Nested case-control studies were based on birth cohorts of children identified within two large UK general practice databases of electronic patient records. One hundred and sixteen thousand and four hundred and ninety-three children from 605 general practices were identified as being continuously registered from birth to at least age 5 years. Seven thousand and ninety-eight cases were diagnosed with hayfever after the age of 2 years. One control per case was matched for practice, birth month, sex and still being registered on case diagnosis date. Odds ratios were derived from conditional logistic regressions within each database followed by pooling using a fixed-effect model.

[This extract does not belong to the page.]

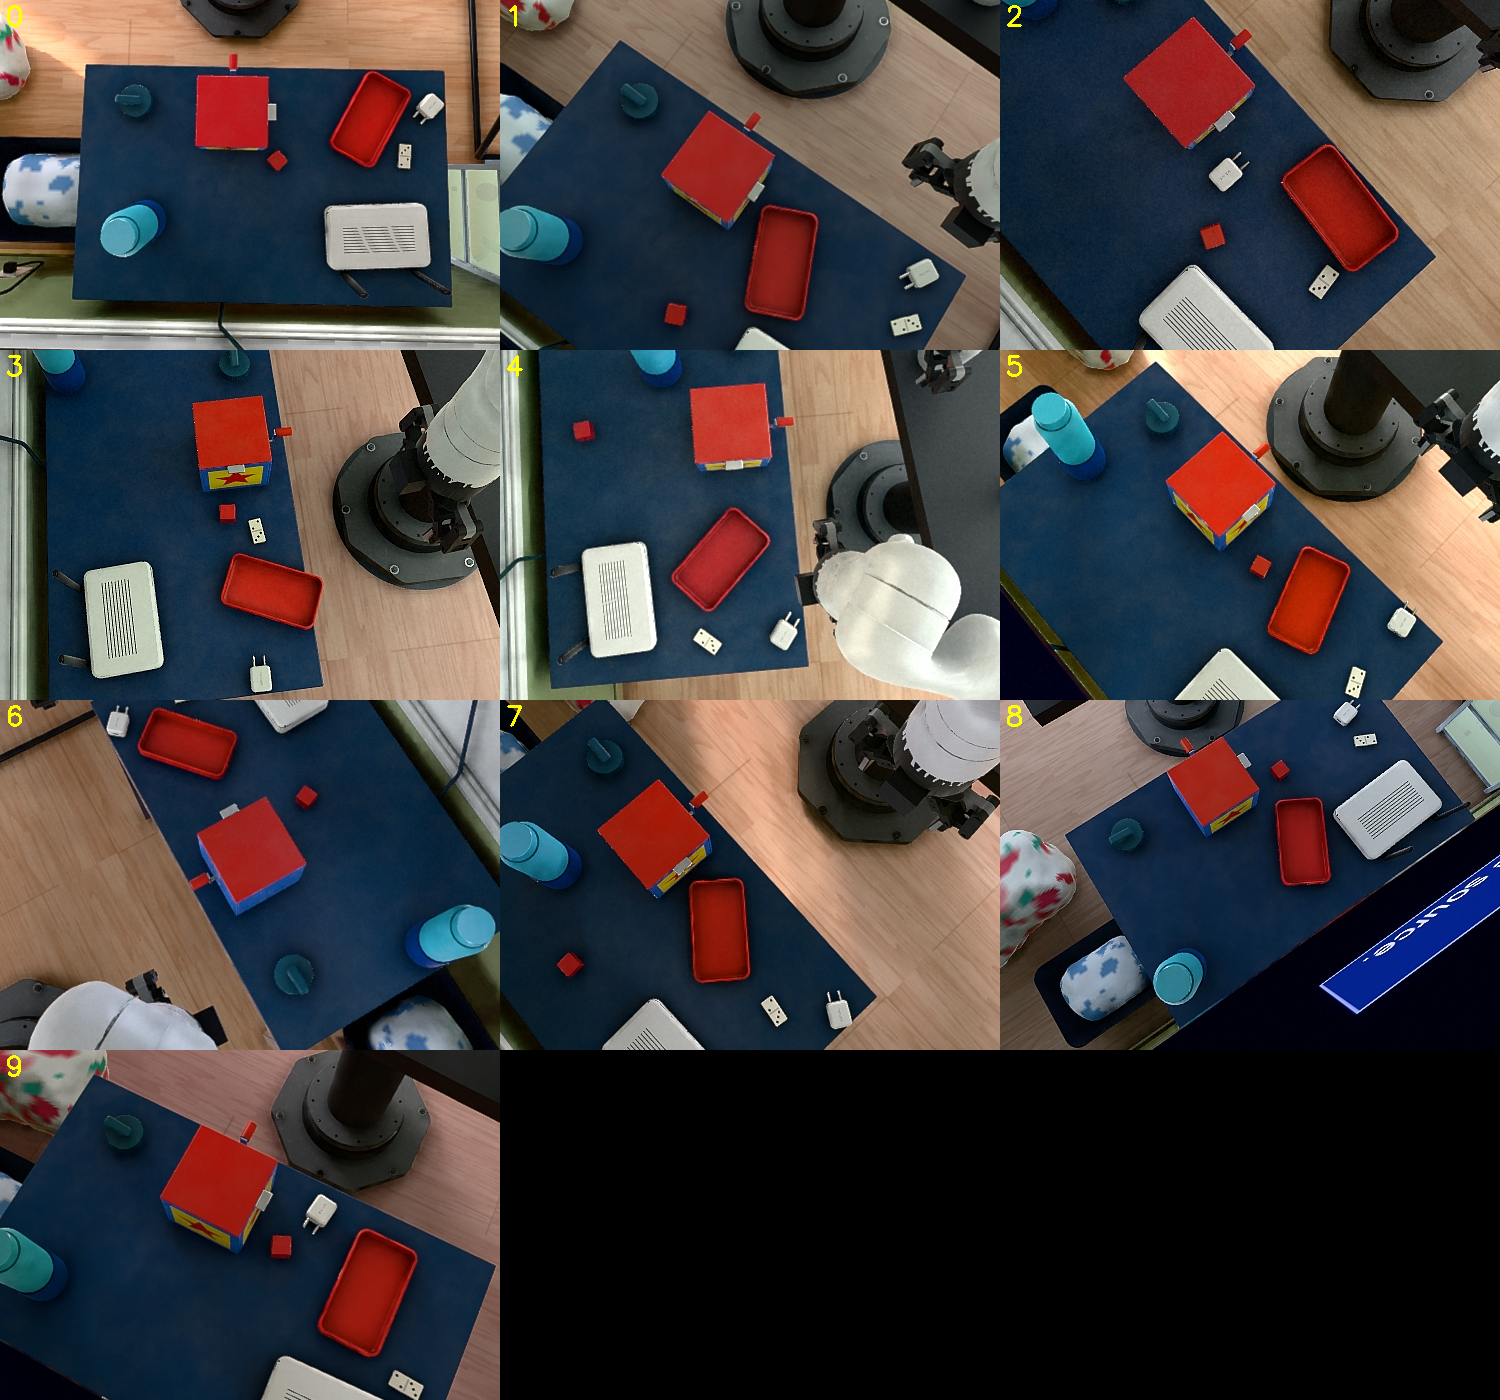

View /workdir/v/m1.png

The pooled odds ratio for hayfever was 1.11, 95% CI (1.03-1.20) if exposed to antibacterials in the first year of life, 1.35 (1.25-1.46) in year 2 and 1.47 (1.37-1.59) in year 3. Adjusting for consultation frequency reduced these odds ratios to 0.92, 1.05 and 1.10, respectively. There was no evidence that broader spectrum antibacterials, exposure in any specific month of year 1 or in the grass pollen season influenced the risk of hayfever.
These data exclude any important effect of antibacterial exposure in infancy on subsequent hayfever risk. Associations reported in earlier studies have likely been exaggerated through publication bias and by lack of control for the tendency of some families to consult frequently for a range of conditions.
从理论上讲,生命早期使用抗菌药物可能通过两种方式影响过敏致敏:(i)作为感染性疾病的一个指标,它们可能有望预防过敏;(ii)或者,它们可能通过对肠道共生菌群的影响增加风险。将生命早期抗菌药物的处方与随后花粉症的发生联系起来的流行病学证据相互矛盾。
明确生命早期接触抗菌药物与儿童花粉症诊断之间是否存在关联。
巢式病例对照研究基于英国两个大型电子病历全科医疗数据库中确定的儿童出生队列。来自605个全科医疗诊所的116493名儿童被确定从出生到至少5岁持续注册。7098例在2岁后被诊断为花粉症。每例病例匹配一名对照,匹配因素包括诊所、出生月份、性别以及在病例诊断日期仍在注册。比值比通过每个数据库内的条件逻辑回归得出,随后使用固定效应模型进行合并。
如果在生命的第一年接触抗菌药物,花粉症的合并比值比为1.11,95%可信区间(1.03 - 1.20);在第二年为1.35(1.25 - 1.46);在第三年为1.47(1.37 - 1.59)。调整就诊频率后,这些比值比分别降至0.92、1.05和1.10。没有证据表明广谱抗菌药物、在第一年的任何特定月份或草花粉季节接触会影响花粉症风险。
这些数据排除了婴儿期接触抗菌药物对随后花粉症风险的任何重要影响。早期研究中报道的关联可能因发表偏倚以及未控制一些家庭因多种情况频繁就诊的倾向而被夸大。